First of all, let’s get one thing straight: Quantum computers are real.

You can play with some simple ones right now in IBM’s quantum cloud lab. And every day, researchers are working toward building quantum computers that in 10 years may be able to break the entire foundation of digital security. (Don’t worry, they’re also working on a fix for that.)

But we’re still in the early dawn of the quantum computing age. That means what these machines will be able to accomplish in the future largely remains to be seen.

So it’s no wonder the subject matter is such fertile ground for the imagination. Some of the science that quantum computers are based on is downright spooky — like how a quantum particle can behave as though it’s in multiple states at once, called a quantum superposition, but always collapses into one state or another when it’s measured. In movies, TV shows and other forms of entertainment, quantum computers are everything from stand-ins for supercomputers to near-magical devices that can bend the laws of physics and reality itself.

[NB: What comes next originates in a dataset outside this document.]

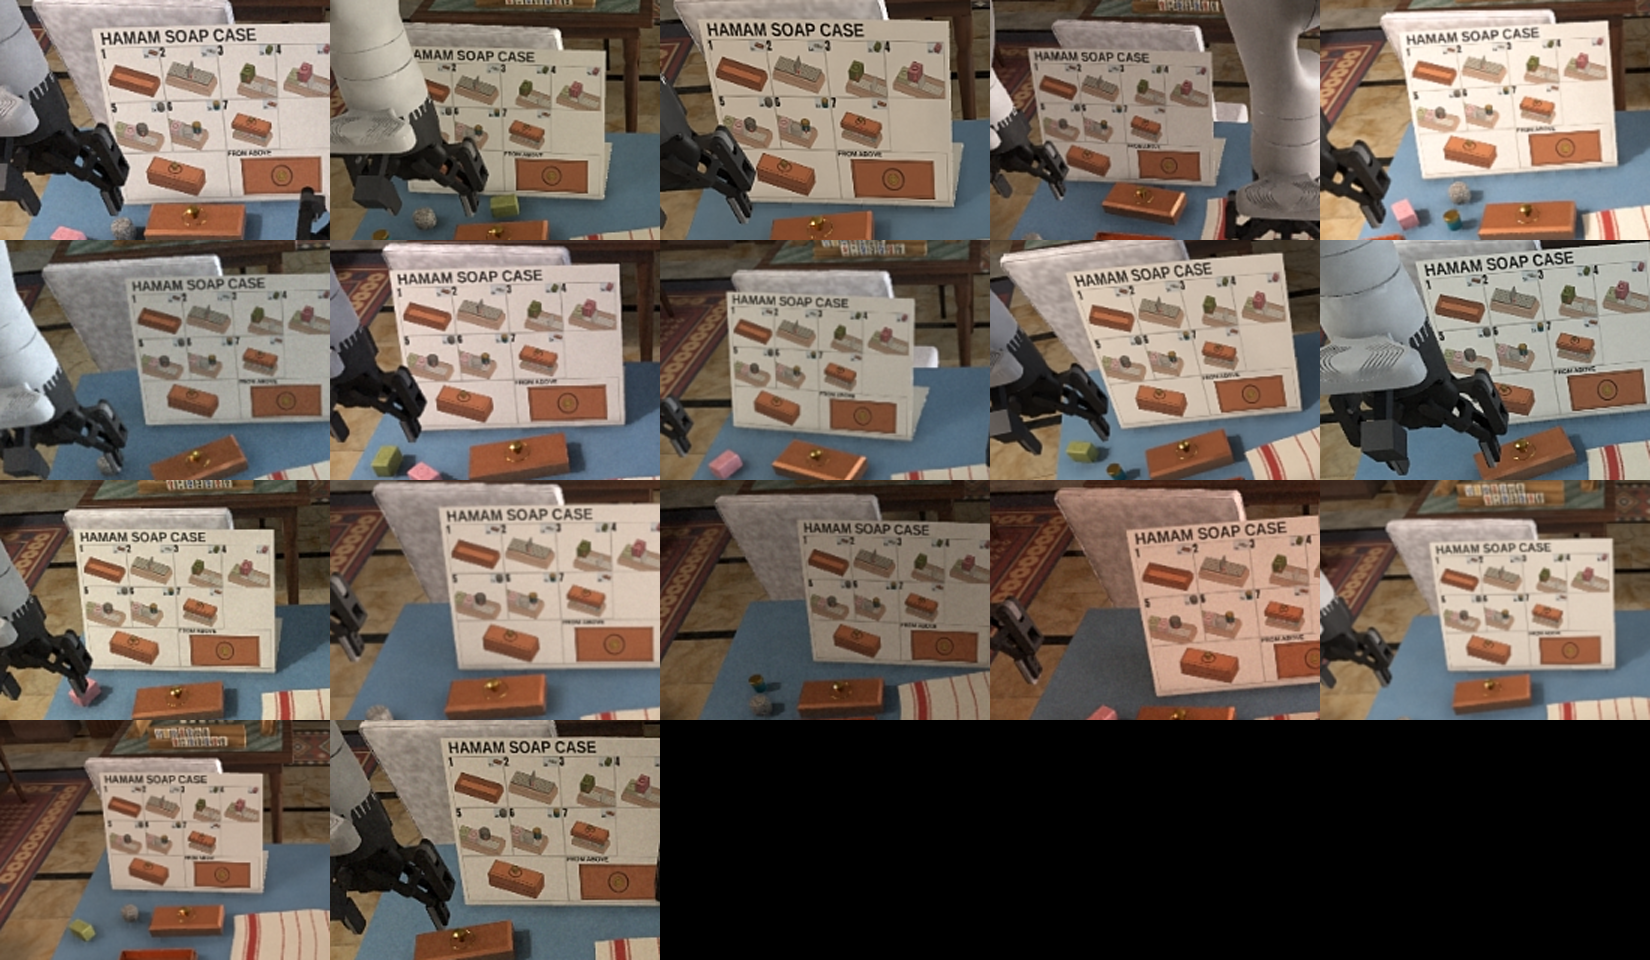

What Is the State of Quantum Computing?

Researchers are actively working on building quantum computers, which have the potential to help scientists speed up discoveries in fields like chemistry and physics and could also significantly disrupt the way digital encryption is handled. The quantum computers built so far have limited processing power and are still quite unstable. The quantum computer with the largest number of qubits (quantum bits) built to date is QuEra Computing’s 256-bit machine.

As a result, you’re probably confused about quantum computing’s true capabilities. Would quantum computers be just another way of powering a laptop, like swapping out your Intel processor for AMD? Is it the gateway to sentient artificial intelligence and Skynet? Is it a portal into the Marvel multiverse where you can watch all the Marvel movies that will ever exist in the history of the multiverse?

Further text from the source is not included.